I have been doing a lot of pondering lately. Most of it has been in the back of my mind,
(I haven't conciously been thinking of it, but I could tell something was going
on in the back of my mind), and something a friend of mine said really got me
to thinking. We were on our way back to
her car and we were talking about religion.
I was saying something about the VA tech shooter, and how I was
concerned that people didn't express sympathy for his family. Somehow, as conversations tend to do, our
conversation evolved into a religious one.
Something she said, along the lines of, "A lot of religions just do
things for the ritual, and there isn't a feeling behind it, or basically,
people do the rituals just to do the rituals, and not because they feel they need
to do it." That really got me
thinking. I have forced myself time and
time again to adhere to the fact that there is one God, and he is male. I've gone to church. I've prayed, and I've read the Bible. The very few times
I've tried to talk to
clergy about this, (excluding my cousin who is a minister, I have not talked to
him about this, but I feel he would not reject this outright), all the rest of
the clergy, male, by the way, have rebuffed me asking so many questions.
When I was a freshman in college, I used to go to church
every week. The minister seemed so flat
somehow. The music was wonderful,
though, and I asked the minister if I might join the choir. I really thought I had the spirit inside
me. Well, he said he would have to
confer with the choir and he would get back to me. I waited, and week after week he didn't get
back to me. Finally, I asked a friend of
mine who attended the same church, and she said, "The pastor doesn't
believe your Faith is strong enough, and therefore feels you shouldn't
participate in the choir." I can't
tell you how much this hurts me even now, six or seven years later. Who was this man to judge what I
believed? And then I started wondering
if I even could fit into their ideology? Did I truly believe their was one God and he
was male? Could I accept that in many
religions, I would be expected to be submissive, because of my sex? Could I accept a religion that said
homosexuality, and loving and wanting to spend the rest of one's life with
someone of the same sex was a sin? When I went into a church, why did I not
feel anything, even when I opened my mind up to it? Why, when I prayed, did I not feel
anything? It was like my prayers were
echoing in a void, and my heart was empty.
No matter how much I prayed, and Asked this Male Deity to guide me, to help
me, I felt empty. Even now, when I ask
God to guide me, I get the sense of a man looking down at me, laughing.
And then I started doing a bit of research. Just a smidge, mind. About Paganism, Wicca, and Goddesses as well
as Gods. And it makes sense to me. Surely there have to be female
goddesses. If there is a male God or
Gods, why then can't there be a female Goddess?

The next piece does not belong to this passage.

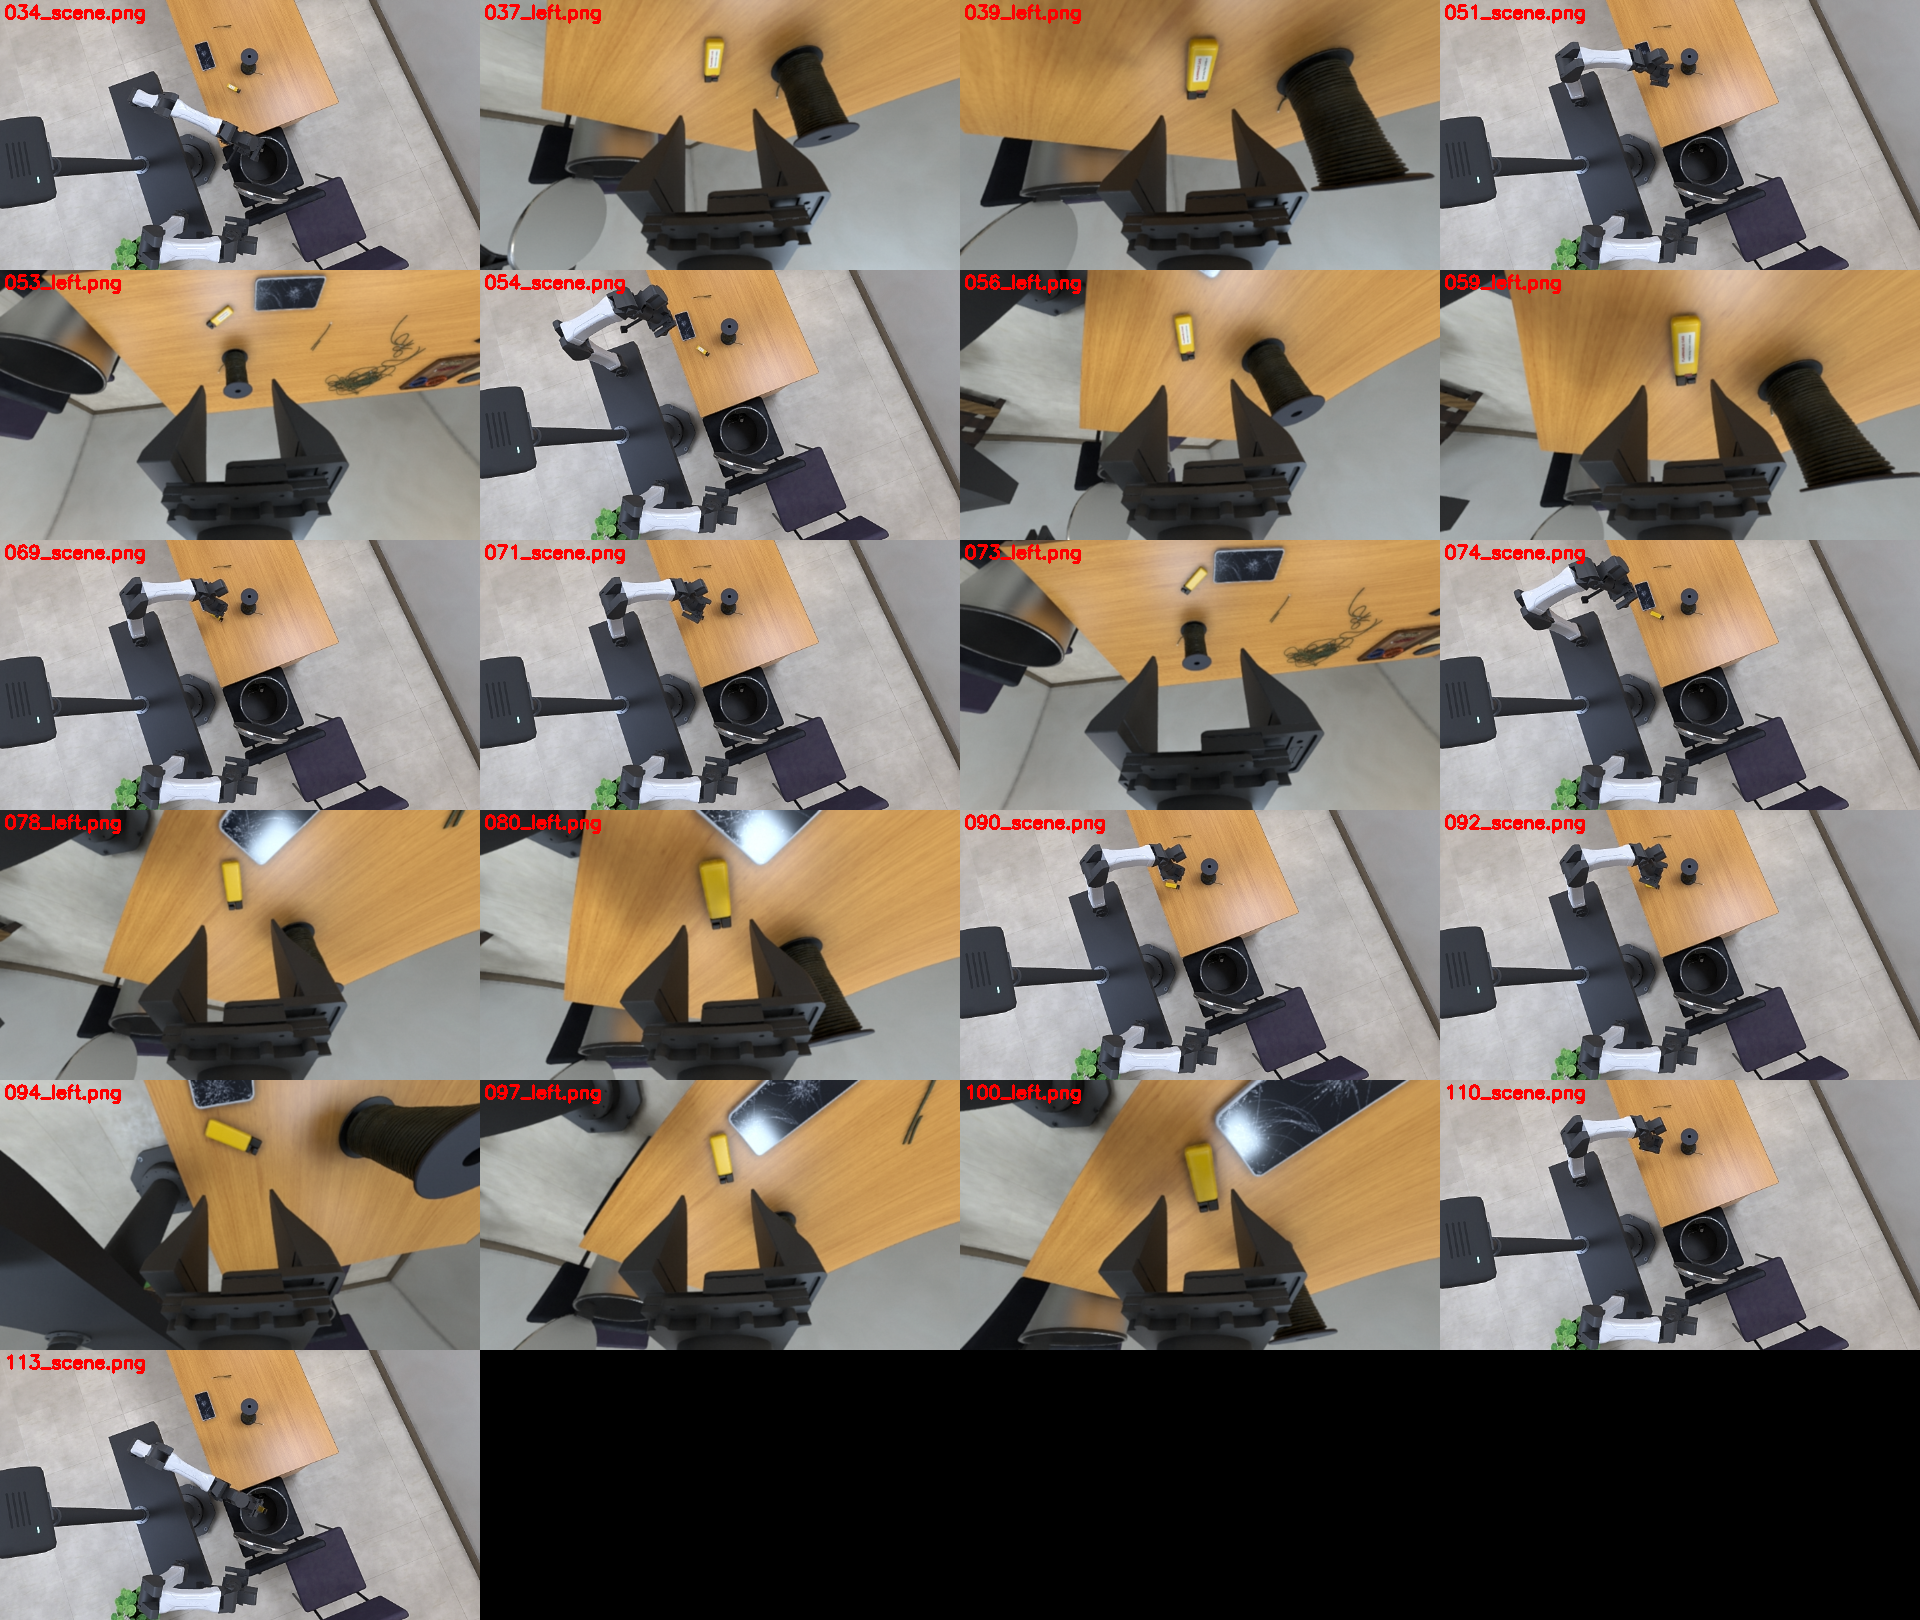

Why shouldn't there be a female goddess or goddesses? Why shouldn't we try to live in peace and
harmony with nature, respecting it, and living as one with it? Why not
investigate natural suplements and herbs, and work with them in conjunction
with or instead of modern medical techniques?
After all, they have been used for millenia.
I was reading this one website, and granted, I know I have
to be careful about this, and please know my research has just begun, but so
many things this website said, about being in tune with and living in harmyny
with nature and the energy you project into the world coming back to you made
so much sense to me. It was like a
lightbulb went off in my head, and I found myself catching my breath and going
"Ah ha!" so many times.
So what does this all mean? You can see where this is going, right? I want to investigate Wicca and the Pagan
path. So many things I've read so far
make sense to me. I especially love the
female aspect, and the nature aspects.
If any of you have any advice, I would love to hear any of it. Please feel free to leave comments, but
please do not be disrespectful of me or my exploration. Also, please do not think if you are a
Christian, Jewish, or of any other religious belief I do not respect your
beliefs because I do. It just doesn't
fit me, no matter how hard I've tried. And I have tried, for 24 years, I’ve tried.
I'm tired of pretending. I'm tired of praying and not getting anything
back, or feeling like I'm not being heard.
So yeah, advice, experiences, anything would be cool.
thanks for letting me join! It's nice to be here!